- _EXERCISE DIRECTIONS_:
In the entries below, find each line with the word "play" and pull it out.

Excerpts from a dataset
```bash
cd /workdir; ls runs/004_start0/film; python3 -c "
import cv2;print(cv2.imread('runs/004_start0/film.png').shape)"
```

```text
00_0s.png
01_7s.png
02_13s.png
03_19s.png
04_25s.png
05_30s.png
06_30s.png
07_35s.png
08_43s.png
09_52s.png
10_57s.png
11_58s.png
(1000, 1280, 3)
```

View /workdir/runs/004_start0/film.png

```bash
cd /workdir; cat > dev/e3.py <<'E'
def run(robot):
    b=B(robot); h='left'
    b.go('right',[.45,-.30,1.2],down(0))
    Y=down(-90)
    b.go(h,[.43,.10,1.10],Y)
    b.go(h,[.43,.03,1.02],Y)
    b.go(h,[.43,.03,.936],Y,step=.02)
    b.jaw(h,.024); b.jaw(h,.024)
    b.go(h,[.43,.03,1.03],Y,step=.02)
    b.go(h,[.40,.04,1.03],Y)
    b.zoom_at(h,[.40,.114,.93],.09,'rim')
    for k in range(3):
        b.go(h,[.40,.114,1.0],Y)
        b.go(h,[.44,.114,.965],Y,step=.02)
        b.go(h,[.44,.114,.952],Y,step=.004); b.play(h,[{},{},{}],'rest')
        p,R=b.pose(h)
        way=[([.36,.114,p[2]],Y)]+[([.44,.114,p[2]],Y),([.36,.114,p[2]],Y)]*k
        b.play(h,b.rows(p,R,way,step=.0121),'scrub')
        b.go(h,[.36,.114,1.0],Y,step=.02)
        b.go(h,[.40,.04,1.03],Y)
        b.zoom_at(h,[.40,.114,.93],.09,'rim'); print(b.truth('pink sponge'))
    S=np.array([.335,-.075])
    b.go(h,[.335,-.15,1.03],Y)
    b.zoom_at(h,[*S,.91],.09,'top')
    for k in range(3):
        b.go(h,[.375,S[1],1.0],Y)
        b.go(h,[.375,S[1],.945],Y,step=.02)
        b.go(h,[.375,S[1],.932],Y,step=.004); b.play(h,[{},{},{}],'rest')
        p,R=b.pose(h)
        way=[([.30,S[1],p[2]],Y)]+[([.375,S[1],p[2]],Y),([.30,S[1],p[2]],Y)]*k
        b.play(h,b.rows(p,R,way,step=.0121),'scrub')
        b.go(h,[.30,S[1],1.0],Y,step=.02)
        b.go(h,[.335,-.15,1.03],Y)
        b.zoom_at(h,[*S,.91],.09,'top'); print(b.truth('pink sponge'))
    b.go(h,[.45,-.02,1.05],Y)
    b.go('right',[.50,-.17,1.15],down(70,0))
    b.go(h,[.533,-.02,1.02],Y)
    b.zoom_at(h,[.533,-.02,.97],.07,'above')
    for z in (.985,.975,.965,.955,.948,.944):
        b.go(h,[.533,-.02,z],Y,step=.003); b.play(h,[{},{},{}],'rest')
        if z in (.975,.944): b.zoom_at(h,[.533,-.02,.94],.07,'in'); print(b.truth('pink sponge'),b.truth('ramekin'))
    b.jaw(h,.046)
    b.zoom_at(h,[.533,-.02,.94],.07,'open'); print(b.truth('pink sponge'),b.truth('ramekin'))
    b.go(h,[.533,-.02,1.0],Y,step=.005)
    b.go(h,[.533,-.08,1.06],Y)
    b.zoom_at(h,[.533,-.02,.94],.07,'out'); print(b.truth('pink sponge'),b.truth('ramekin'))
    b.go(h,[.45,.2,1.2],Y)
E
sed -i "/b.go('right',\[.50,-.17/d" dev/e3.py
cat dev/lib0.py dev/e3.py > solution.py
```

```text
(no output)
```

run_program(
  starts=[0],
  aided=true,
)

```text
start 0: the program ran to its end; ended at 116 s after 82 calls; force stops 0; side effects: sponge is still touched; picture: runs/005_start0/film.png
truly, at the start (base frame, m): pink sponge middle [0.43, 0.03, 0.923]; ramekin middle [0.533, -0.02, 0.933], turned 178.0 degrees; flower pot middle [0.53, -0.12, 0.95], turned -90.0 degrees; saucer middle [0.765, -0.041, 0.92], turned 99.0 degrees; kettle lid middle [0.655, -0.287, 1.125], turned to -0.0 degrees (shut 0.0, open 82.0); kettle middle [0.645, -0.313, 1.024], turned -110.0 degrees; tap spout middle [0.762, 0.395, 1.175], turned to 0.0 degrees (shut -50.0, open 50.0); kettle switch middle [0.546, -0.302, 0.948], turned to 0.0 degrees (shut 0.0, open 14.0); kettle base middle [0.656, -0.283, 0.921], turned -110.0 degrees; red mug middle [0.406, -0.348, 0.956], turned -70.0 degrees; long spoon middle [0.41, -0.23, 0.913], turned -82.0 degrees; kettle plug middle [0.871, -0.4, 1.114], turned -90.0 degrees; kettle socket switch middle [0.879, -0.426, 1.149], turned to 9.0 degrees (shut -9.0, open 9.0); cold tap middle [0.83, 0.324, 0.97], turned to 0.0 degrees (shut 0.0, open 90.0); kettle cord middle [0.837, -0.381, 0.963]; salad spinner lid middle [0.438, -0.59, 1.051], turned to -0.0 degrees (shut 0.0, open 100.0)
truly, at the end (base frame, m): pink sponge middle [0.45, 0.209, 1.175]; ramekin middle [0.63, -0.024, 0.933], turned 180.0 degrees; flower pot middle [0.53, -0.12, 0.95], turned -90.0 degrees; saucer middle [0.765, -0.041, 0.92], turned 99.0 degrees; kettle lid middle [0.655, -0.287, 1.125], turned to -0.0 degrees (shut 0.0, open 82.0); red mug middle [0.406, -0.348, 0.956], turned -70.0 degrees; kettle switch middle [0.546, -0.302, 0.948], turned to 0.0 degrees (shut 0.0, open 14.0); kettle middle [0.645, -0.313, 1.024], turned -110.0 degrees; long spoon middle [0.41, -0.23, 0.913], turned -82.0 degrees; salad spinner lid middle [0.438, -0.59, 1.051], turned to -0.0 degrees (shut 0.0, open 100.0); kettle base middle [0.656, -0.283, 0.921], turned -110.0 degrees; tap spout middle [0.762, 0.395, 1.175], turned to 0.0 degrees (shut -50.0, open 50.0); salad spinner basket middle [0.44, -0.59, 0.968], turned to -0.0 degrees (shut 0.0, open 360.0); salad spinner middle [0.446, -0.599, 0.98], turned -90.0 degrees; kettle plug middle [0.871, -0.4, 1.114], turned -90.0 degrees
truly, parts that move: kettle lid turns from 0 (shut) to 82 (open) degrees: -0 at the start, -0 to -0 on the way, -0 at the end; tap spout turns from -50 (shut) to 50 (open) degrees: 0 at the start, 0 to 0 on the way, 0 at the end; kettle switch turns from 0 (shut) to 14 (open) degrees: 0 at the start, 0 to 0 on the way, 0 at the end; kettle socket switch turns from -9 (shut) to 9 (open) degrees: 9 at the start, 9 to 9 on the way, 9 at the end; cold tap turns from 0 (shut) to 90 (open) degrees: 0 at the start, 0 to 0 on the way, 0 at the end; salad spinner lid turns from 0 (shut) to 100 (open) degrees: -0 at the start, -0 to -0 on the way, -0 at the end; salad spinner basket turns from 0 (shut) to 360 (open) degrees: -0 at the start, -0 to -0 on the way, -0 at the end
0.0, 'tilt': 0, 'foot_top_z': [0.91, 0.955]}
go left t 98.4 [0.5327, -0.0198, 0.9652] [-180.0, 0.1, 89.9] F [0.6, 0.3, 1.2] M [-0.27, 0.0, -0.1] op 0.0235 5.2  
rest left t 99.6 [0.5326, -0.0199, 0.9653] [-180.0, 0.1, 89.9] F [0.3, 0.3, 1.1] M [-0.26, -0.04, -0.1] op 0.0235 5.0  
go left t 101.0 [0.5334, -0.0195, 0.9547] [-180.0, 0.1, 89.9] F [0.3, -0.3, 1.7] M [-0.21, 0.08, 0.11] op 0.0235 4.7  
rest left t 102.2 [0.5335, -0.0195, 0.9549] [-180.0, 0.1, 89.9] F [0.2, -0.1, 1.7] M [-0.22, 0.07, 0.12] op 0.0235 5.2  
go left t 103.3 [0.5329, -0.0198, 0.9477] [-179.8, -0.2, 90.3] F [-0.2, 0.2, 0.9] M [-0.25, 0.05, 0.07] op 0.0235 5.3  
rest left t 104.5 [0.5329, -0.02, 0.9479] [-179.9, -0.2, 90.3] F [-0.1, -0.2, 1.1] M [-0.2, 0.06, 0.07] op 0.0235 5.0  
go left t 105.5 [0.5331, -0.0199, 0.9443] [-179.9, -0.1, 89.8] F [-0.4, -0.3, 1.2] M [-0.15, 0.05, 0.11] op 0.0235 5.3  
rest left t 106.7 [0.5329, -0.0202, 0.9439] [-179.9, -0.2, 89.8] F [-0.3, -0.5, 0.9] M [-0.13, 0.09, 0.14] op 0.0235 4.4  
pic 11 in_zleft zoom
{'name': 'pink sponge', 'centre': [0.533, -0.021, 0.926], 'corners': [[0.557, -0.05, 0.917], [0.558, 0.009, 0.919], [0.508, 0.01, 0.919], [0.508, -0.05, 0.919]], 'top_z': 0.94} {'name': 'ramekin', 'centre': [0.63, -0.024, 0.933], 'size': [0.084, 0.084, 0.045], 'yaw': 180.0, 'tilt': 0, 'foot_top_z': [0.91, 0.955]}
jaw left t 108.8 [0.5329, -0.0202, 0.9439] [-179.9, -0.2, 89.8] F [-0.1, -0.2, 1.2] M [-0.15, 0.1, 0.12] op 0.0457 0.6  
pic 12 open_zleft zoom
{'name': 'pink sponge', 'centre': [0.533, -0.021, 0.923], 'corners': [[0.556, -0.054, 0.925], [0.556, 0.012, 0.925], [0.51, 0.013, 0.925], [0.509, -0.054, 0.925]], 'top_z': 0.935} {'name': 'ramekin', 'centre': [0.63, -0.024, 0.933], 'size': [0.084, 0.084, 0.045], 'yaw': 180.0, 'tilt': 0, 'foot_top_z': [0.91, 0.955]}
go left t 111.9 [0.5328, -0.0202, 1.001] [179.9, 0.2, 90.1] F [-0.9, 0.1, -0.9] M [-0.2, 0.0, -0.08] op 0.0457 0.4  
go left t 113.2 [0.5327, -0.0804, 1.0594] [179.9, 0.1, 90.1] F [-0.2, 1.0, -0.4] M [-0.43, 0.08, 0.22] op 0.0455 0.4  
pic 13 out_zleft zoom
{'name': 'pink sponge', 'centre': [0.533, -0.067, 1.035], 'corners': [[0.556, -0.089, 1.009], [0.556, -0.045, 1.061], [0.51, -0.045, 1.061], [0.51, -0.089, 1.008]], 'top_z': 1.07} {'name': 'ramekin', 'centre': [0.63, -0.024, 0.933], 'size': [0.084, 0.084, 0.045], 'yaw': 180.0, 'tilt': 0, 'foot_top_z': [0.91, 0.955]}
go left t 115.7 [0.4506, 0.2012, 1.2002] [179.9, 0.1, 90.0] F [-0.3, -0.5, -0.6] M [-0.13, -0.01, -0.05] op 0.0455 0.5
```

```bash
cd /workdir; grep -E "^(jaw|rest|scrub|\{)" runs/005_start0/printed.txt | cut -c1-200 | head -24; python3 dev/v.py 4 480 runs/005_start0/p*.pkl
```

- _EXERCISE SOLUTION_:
        b.go(h,[.44,.114,.952],Y,step=.004); b.play(h,[{},{},{}],'rest')
        b.play(h,b.rows(p,R,way,step=.0121),'scrub')
        b.go(h,[.375,S[1],.932],Y,step=.004); b.play(h,[{},{},{}],'rest')
        b.play(h,b.rows(p,R,way,step=.0121),'scrub')
        b.go(h,[.533,-.02,z],Y,step=.003); b.play(h,[{},{},{}],'rest')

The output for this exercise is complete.